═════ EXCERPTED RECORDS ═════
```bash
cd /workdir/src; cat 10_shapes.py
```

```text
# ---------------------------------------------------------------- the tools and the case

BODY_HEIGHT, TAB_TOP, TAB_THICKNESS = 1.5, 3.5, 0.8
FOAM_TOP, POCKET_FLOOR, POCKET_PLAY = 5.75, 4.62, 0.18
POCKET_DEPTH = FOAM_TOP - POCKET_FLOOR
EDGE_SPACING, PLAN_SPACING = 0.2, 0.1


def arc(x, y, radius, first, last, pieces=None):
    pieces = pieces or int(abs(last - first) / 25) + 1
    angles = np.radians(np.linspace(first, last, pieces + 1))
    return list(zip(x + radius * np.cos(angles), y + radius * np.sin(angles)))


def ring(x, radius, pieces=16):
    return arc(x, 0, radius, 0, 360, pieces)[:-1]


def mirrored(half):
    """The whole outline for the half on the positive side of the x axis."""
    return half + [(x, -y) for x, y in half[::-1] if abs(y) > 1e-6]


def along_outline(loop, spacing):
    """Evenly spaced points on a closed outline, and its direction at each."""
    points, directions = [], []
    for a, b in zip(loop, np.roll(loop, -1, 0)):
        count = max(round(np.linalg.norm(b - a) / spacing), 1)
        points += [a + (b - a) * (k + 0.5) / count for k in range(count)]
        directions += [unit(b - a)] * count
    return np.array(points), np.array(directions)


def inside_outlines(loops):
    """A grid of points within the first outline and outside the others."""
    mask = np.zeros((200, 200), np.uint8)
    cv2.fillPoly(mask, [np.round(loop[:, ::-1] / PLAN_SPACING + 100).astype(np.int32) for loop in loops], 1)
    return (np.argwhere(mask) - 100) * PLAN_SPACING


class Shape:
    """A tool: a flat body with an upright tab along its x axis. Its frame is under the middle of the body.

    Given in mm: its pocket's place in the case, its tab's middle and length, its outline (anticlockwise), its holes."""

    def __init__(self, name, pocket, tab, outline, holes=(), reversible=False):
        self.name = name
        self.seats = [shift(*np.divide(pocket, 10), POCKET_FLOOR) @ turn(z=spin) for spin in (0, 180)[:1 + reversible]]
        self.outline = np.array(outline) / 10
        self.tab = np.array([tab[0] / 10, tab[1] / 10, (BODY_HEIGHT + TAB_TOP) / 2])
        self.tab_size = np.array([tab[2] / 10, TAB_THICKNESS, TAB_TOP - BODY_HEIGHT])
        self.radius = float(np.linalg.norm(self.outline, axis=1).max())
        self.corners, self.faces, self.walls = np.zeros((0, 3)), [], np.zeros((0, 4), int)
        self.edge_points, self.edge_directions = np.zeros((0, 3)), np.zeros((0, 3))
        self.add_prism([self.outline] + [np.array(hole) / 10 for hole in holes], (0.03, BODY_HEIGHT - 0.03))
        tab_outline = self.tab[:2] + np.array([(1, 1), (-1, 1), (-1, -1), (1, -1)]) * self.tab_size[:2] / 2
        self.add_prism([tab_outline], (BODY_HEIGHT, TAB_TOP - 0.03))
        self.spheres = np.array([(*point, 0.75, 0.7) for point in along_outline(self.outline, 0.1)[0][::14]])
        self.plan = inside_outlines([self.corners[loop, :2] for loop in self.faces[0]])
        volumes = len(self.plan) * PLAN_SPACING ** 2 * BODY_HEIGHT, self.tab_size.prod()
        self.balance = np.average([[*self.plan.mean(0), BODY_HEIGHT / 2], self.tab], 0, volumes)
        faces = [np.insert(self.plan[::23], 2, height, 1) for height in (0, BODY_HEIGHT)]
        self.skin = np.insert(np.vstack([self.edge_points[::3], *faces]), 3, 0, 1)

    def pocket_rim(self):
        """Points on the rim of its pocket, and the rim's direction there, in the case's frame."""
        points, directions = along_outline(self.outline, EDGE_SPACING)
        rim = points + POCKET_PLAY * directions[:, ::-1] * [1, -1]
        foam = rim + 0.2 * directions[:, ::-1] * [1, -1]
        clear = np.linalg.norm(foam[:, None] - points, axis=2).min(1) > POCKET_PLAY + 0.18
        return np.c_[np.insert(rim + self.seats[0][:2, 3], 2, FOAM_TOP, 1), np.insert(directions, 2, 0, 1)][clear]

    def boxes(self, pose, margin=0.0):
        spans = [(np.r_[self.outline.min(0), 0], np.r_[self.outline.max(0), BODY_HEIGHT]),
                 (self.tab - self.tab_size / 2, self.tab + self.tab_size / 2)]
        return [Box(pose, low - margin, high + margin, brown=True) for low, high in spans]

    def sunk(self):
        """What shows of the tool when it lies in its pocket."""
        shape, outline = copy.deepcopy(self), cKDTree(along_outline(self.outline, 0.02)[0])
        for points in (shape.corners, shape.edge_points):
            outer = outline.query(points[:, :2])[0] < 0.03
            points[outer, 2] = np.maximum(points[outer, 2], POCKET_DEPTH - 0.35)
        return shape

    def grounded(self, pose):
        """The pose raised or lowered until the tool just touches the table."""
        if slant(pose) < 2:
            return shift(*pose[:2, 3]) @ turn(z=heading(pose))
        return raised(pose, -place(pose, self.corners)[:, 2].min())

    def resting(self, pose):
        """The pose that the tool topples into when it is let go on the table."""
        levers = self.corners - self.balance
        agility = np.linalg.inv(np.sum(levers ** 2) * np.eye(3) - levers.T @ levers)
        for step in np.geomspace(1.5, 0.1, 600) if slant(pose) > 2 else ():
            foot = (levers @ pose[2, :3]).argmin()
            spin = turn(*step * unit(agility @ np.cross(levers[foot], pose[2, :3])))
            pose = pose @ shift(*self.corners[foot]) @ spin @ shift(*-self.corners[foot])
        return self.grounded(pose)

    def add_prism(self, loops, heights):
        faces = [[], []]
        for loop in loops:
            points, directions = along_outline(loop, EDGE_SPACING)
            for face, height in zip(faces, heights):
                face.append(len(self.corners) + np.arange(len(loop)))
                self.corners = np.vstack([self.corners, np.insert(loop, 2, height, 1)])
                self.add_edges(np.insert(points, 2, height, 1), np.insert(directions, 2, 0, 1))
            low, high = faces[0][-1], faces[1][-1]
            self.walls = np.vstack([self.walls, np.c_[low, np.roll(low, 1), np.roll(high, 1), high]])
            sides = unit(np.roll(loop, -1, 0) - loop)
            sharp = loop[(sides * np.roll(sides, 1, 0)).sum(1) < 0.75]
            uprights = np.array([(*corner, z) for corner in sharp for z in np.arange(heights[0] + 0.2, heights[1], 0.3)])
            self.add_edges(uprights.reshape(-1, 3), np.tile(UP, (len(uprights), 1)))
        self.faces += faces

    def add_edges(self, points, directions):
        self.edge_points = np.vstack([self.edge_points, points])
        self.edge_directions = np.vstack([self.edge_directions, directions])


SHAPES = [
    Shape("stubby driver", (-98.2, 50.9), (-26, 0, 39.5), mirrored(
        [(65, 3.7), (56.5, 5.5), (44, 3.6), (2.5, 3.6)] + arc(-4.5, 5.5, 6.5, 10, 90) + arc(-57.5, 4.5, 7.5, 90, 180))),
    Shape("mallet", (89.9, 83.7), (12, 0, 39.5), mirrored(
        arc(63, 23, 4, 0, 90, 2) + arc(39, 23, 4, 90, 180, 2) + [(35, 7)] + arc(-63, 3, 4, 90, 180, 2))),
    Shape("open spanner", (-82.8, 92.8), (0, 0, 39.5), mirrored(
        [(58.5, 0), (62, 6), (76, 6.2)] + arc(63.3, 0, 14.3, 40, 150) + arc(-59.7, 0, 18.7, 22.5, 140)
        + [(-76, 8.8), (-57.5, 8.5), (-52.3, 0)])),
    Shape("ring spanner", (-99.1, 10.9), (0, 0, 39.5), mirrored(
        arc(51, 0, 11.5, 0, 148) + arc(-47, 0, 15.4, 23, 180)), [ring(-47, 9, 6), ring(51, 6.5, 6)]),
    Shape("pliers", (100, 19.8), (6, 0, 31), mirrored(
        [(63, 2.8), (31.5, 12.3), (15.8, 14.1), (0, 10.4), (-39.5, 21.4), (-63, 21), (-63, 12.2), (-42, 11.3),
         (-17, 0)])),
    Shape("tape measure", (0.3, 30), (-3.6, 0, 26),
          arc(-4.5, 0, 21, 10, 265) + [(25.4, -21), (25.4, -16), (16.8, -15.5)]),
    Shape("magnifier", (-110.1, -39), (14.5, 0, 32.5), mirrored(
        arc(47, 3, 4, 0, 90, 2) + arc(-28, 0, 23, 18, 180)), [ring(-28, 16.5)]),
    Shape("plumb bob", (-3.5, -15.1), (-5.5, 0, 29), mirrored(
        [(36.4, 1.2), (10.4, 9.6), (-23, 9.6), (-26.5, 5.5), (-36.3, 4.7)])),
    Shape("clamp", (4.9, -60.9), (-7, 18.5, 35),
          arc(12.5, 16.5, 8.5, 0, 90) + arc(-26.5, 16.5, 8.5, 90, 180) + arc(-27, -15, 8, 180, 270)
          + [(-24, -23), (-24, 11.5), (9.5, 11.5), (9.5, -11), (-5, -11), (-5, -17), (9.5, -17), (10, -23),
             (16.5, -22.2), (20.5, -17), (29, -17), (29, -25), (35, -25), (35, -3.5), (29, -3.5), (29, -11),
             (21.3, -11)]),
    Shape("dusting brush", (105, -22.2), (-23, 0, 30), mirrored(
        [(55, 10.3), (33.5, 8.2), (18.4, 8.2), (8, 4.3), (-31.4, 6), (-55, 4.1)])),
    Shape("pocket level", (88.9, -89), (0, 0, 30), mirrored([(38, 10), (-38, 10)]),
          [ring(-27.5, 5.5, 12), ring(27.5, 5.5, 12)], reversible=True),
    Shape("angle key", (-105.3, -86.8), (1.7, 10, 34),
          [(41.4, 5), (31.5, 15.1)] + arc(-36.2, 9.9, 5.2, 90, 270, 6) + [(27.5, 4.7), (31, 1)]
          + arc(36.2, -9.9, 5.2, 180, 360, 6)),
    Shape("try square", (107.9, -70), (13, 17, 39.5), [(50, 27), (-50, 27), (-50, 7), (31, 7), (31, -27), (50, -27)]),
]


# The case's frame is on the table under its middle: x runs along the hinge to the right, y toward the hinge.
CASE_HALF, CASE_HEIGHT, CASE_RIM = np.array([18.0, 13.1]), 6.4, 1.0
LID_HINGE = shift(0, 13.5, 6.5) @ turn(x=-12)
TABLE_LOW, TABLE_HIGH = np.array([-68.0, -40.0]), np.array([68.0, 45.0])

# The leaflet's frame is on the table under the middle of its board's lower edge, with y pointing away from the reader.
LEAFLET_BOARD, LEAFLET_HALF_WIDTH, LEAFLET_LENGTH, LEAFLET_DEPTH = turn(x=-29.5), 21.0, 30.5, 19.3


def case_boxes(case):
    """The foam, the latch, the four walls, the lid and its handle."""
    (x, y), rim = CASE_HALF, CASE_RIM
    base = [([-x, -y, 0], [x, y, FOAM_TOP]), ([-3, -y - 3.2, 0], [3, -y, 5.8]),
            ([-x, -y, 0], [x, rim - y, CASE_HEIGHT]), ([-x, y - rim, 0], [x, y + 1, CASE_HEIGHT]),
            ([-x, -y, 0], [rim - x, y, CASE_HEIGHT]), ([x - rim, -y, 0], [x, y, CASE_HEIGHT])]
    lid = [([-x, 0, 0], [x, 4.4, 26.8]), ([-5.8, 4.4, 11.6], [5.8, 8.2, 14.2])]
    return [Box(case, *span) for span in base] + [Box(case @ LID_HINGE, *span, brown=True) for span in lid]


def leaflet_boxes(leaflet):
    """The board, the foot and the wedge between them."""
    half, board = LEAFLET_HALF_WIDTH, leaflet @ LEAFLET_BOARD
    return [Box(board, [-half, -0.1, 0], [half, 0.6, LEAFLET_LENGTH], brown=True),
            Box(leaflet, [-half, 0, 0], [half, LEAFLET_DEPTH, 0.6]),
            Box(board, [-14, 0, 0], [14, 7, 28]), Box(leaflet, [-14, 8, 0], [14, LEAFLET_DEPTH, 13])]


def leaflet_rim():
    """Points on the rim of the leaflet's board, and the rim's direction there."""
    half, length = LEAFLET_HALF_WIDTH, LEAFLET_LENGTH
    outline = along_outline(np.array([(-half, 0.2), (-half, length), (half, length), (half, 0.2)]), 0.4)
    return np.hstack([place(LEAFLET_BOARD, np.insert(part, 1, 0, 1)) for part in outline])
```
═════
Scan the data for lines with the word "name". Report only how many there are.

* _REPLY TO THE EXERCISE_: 2